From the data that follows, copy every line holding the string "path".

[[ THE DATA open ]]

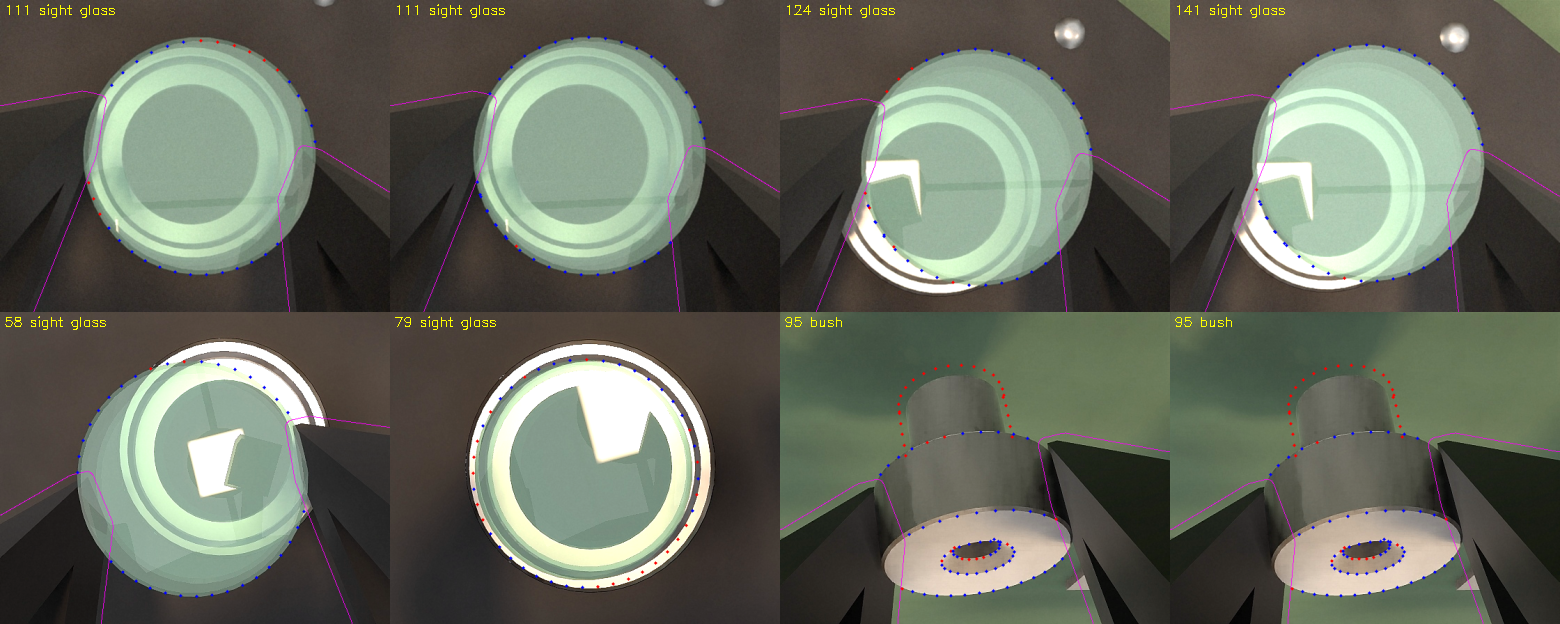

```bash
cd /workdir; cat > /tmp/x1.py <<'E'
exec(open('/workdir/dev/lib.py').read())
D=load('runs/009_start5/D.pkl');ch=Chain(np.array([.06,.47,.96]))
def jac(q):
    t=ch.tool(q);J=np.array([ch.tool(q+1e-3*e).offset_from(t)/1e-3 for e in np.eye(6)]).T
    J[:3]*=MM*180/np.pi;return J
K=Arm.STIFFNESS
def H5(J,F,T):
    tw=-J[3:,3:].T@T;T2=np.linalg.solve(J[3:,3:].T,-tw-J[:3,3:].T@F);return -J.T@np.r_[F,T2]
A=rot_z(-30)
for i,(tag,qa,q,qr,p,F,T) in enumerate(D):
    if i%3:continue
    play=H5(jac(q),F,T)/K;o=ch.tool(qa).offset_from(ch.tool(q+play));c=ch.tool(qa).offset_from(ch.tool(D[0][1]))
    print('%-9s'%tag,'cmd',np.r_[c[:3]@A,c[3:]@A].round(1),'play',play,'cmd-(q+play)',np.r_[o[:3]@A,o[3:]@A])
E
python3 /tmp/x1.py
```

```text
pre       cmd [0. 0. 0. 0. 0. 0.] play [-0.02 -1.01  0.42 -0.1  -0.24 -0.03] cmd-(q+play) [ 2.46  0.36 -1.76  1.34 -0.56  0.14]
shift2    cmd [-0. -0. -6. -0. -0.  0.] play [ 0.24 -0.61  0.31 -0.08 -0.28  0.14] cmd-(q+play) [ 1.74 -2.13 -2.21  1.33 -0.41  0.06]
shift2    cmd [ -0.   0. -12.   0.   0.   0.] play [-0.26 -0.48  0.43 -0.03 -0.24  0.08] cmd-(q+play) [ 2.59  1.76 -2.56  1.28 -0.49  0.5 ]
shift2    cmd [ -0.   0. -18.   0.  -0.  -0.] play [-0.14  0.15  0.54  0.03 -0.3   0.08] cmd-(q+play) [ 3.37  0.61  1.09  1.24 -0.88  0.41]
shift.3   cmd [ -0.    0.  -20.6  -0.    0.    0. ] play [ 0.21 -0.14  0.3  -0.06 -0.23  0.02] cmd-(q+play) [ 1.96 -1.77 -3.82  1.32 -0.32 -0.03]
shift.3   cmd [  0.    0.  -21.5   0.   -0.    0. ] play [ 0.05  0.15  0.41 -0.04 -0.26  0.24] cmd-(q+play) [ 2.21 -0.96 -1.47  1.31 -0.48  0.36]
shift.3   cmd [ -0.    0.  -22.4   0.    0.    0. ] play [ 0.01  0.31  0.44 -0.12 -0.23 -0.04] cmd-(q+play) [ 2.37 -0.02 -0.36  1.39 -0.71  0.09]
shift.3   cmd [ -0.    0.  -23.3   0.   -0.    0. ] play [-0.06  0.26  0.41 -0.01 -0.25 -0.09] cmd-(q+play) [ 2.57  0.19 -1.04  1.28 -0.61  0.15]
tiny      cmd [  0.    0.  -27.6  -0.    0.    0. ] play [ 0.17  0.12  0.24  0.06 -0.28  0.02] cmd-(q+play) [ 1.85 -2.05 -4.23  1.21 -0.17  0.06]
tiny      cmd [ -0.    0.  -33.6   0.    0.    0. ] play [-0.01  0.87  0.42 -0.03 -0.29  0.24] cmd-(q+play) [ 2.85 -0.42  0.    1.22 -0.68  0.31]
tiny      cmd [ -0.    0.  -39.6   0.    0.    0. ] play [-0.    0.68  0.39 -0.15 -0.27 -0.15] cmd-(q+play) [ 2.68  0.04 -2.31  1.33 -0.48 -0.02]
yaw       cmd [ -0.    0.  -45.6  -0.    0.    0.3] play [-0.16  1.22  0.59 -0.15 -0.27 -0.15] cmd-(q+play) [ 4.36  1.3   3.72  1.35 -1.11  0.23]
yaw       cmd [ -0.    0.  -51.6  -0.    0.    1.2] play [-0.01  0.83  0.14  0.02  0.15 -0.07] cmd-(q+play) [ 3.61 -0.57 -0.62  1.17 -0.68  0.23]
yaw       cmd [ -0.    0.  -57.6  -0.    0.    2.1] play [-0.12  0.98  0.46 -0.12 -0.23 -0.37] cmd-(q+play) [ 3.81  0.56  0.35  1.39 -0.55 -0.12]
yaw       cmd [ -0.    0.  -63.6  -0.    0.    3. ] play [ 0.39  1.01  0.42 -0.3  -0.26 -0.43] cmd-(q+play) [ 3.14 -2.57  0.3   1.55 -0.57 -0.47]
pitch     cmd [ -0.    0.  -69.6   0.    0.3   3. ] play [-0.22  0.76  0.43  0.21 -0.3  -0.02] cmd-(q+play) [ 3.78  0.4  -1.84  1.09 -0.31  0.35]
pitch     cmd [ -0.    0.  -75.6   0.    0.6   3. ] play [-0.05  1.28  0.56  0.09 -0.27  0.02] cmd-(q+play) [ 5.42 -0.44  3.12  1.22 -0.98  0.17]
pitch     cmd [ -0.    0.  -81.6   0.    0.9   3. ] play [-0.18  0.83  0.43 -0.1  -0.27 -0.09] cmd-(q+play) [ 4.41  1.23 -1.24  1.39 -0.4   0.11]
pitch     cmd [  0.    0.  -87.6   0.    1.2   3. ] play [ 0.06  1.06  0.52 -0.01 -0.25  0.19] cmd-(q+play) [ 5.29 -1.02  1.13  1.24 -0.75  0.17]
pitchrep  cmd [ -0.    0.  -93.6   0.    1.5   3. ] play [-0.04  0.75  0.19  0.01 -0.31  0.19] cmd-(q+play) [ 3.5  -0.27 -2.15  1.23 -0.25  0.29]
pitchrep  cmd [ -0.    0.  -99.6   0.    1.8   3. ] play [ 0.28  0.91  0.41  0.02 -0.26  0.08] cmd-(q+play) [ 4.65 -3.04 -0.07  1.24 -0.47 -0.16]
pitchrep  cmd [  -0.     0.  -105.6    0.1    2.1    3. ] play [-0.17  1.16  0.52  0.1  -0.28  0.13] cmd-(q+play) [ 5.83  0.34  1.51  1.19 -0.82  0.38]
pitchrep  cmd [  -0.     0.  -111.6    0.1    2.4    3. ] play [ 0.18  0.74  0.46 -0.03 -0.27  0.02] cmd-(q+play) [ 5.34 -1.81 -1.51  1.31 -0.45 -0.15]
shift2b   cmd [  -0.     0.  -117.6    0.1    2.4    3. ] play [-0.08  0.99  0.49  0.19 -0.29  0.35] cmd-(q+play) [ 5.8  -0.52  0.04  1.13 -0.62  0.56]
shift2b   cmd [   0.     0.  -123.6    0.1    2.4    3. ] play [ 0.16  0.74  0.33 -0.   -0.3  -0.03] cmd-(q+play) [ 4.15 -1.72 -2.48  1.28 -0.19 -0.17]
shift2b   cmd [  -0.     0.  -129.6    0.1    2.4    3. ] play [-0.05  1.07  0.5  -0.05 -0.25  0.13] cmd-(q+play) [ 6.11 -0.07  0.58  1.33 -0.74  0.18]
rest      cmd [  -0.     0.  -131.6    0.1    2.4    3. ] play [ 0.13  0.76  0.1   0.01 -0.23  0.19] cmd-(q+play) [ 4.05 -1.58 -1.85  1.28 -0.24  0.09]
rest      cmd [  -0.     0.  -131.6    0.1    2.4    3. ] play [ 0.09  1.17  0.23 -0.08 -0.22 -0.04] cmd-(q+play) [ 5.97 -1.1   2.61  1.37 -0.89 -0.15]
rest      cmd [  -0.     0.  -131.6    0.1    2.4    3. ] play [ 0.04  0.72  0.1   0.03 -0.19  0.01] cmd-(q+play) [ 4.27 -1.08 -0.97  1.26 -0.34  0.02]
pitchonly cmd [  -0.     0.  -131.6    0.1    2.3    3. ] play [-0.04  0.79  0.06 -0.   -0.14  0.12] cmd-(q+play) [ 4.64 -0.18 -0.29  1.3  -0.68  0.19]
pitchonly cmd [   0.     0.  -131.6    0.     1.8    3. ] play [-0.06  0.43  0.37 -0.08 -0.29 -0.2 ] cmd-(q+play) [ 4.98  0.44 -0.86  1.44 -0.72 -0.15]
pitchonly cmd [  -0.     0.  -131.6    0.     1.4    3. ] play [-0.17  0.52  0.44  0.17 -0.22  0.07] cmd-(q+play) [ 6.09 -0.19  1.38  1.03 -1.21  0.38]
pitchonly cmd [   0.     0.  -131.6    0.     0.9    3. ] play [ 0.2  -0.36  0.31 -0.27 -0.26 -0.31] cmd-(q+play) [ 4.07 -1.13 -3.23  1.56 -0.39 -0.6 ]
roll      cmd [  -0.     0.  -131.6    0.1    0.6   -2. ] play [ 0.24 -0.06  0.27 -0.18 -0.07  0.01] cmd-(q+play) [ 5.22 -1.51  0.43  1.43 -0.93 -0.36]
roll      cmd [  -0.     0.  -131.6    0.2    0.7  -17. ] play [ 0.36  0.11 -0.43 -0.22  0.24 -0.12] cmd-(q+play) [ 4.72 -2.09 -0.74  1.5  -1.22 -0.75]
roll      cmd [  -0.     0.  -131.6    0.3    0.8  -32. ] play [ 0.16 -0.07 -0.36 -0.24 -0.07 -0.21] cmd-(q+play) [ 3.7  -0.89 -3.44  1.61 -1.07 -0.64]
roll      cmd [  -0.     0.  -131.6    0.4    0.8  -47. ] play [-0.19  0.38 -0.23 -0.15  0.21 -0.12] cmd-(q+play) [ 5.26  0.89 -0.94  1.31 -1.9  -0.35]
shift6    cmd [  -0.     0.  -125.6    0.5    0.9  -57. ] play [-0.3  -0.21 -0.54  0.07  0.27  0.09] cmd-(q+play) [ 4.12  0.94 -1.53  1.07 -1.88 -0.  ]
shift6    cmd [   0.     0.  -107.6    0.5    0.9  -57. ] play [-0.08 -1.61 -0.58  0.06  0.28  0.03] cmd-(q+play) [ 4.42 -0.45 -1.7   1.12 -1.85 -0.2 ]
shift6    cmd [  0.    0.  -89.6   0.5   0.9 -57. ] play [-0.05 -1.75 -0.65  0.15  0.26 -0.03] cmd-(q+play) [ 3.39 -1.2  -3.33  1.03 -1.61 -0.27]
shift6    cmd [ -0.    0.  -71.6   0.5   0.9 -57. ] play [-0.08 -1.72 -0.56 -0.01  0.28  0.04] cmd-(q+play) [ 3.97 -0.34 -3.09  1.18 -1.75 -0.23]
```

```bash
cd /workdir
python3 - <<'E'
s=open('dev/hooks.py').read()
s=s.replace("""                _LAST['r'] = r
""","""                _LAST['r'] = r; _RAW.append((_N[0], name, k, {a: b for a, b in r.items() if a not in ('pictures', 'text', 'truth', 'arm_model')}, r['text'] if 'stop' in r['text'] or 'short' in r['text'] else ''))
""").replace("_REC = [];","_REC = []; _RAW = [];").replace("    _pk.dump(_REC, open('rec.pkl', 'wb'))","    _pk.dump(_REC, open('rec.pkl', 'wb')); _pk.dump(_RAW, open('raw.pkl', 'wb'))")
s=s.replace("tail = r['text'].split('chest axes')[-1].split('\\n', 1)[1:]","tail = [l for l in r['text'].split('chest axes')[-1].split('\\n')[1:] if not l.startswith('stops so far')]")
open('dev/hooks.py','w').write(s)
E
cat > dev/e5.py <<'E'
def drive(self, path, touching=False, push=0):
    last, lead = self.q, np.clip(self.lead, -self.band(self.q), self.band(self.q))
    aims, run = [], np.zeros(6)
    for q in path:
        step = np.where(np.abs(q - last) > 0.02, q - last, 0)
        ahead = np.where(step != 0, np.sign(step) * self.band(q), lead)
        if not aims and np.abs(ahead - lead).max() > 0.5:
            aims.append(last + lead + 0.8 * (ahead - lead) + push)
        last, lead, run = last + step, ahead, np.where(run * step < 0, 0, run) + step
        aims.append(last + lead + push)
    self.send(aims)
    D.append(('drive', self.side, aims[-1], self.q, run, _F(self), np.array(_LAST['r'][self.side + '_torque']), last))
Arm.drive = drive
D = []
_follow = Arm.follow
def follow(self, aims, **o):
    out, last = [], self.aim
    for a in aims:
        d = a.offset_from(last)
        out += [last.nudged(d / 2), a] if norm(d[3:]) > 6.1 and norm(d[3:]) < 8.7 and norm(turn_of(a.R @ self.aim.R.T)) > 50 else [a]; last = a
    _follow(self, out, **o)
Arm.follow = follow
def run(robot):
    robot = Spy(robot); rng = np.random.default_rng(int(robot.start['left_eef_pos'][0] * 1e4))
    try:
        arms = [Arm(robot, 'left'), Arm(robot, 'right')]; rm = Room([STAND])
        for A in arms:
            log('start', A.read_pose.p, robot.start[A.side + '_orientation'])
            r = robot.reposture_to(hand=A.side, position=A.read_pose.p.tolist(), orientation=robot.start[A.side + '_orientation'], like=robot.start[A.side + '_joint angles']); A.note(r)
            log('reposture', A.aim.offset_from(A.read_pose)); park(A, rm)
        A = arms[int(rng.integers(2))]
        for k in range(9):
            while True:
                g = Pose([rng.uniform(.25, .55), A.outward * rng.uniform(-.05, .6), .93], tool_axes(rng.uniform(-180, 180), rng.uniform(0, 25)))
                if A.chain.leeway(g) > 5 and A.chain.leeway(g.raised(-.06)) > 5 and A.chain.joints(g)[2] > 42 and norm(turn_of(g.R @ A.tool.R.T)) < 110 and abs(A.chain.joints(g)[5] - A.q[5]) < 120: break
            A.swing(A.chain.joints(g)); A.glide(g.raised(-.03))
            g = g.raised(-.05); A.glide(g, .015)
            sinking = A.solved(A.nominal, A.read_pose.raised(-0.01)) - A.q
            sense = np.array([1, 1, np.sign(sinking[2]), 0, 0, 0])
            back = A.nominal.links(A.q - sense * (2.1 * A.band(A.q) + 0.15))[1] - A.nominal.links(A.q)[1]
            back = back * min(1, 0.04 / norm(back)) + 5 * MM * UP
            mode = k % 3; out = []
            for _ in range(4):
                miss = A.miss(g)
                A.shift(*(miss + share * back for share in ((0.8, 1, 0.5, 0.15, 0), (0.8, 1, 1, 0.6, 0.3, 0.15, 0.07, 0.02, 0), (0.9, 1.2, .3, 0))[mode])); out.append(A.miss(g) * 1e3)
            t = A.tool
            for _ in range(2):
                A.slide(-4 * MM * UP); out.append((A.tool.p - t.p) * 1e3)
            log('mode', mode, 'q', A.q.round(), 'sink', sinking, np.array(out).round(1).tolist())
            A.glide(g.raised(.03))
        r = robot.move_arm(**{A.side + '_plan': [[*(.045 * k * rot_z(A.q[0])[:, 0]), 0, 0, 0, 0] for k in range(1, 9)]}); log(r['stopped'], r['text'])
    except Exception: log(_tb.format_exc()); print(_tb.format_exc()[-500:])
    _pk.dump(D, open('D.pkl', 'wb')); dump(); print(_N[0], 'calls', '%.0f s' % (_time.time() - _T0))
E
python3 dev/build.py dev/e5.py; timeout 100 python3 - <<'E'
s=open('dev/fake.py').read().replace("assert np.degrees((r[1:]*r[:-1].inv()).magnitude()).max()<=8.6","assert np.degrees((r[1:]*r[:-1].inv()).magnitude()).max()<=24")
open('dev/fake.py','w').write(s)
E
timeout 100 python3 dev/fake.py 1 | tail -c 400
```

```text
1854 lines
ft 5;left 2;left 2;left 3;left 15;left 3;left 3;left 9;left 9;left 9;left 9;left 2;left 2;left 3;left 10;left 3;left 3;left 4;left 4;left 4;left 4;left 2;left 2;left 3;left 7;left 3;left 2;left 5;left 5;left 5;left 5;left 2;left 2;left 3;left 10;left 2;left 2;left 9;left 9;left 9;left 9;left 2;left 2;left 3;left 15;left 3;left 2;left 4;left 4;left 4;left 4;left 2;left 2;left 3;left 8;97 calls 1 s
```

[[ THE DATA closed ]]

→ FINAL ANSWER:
def drive(self, path, touching=False, push=0):
    for q in path:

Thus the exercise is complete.